Pourquoi courir sur la même distance est-il plus fatigant que de faire du vélo ? Nous nous sentons épuisés après avoir couru un kilomètre, mais cela nous semble être une tâche facile si nous passons à la bicyclette. Les deux activités consistent à déplacer le corps sur la même distance, et elles nécessitent toutes deux de l'énergie (principalement fournie par les jambes). Le vélo ne fournit pas d'énergie, mais il augmente la masse inertielle du cycliste. Pourtant, nous trouvons la course beaucoup plus fatigante que le vélo. Pourquoi donc ?

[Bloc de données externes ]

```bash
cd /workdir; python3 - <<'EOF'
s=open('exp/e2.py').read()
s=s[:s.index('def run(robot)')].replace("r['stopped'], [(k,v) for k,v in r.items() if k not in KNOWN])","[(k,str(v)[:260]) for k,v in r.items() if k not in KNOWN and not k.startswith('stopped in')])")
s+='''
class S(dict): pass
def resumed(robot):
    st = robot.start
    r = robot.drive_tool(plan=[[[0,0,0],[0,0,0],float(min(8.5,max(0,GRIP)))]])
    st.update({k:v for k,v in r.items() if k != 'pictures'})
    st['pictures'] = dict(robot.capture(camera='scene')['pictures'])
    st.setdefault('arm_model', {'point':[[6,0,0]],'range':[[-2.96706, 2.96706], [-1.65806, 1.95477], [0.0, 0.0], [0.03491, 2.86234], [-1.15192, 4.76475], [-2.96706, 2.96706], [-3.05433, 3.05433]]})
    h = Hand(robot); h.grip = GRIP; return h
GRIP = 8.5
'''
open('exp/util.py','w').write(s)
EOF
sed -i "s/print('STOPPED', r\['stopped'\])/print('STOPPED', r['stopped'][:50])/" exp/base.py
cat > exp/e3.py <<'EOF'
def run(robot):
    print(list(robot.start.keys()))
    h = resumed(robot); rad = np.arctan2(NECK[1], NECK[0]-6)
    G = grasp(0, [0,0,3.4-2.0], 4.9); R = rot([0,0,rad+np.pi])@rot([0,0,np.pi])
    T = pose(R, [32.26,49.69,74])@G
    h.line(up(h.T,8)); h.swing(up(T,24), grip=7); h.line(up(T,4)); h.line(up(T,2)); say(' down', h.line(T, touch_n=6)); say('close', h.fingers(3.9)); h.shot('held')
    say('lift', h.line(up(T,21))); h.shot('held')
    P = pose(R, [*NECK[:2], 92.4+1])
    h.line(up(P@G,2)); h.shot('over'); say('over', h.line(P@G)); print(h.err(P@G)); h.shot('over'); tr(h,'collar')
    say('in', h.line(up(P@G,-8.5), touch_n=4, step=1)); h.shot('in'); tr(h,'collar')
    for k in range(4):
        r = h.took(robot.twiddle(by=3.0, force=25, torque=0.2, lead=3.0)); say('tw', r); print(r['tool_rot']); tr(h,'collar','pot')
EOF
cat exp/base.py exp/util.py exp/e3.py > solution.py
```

Certains affirment que le travail total (ou l'énergie dépensée) nécessaire pour déplacer la masse dans les deux cas est le même, que ce soit en vélo ou en courant sur une route horizontale. Cette affirmation n'est pas tout à fait correcte. En effet, le travail effectué ne consiste pas à déplacer la masse, mais à surmonter ce que les physiciens appellent les « forces dissipatives », telles que le vent et la friction.
Pour comprendre les implications physiques du vélo et de la course, effectuons deux estimations semi-quantitatives. Les mesures montrent qu'un vélo assez léger, roulant à vitesse constante, nécessite une force d'environ 1 Newton pour surmonter la friction de l'essieu, et environ 2 Newton pour surmonter la friction de roulement des pneus. À 8 km/h, la résistance du vent est également d'environ 1 Newton. Ainsi, le travail total nécessaire pour surmonter ces « forces dissipatives » est d'environ 4 Newton. Pour un kilomètre, le travail total nécessaire est d'environ 4 000 joules. Si la vitesse est doublée (soit 16 km/h), la résistance du vent sera quatre fois plus importante, et le travail total nécessaire sera d'environ 7 000 joules. Si la vitesse est doublée encore (soit 24 km/h), la résistance du vent atteindra 9 Newton, et le travail total nécessaire pour un kilomètre sera d'environ 12 000 joules.
La situation est plus complexe pour la course, qui comprend au moins deux mouvements principaux : le mouvement horizontal du corps, et le saut vertical du centre de gravité à chaque foulée. C'est ce dernier qui consomme une grande partie de l'énergie du coureur. Pour un coureur de 70 kg, si le saut vertical à chaque foulée est d'environ 15 cm, l'énergie dépensée par foulée est d'environ 100 joules. Cette énergie est finalement convertie en chaleur et en sons lorsque le pied touche le sol. En supposant 925 foulées par kilomètre, l'énergie totale dépensée lorsque le pied touche le sol est d'environ 92 500 joules. Comparé au travail total nécessaire pour faire du vélo, la différence est évidente.
Nous pouvons également examiner la question sous un autre angle : le travail effectué par les deux activités provient de la consommation d'énergie aérobique par le sportif. Selon les physiologues du sport, la consommation d'énergie pendant la course est d'environ 260 000 joules par kilomètre, soit près de trois fois plus que l'énergie nécessaire pour surmonter les « forces dissipatives » ! Cette énergie supplémentaire est utilisée pour surmonter les « forces de friction » internes au corps, telles que la transpiration lors de la course, qui indique que le corps produit une grande quantité de chaleur, si bien que le coureur se sent de plus en plus chaud et transpire abondamment. En revanche, faire du vélo consomme très peu d'énergie de ce type. À 8 km/h, le cycliste pédale environ 32 fois par minute (en moyenne), ce qui est comparable à la fréquence des foulées d'un marcheur ordinaire, et le cycliste ne fait que pédaler de façon cyclique sans bouger beaucoup le haut du corps. Si la moto et la route sont en bon état, sa consommation d'énergie aérobique n'est que légèrement supérieure à celle d'un marcheur, et elle est même inférieure à un dixième de celle d'un coureur.
Les estimations et les mesures ci-dessus montrent que faire du vélo sur la même distance est effectivement beaucoup moins fatigant que de courir.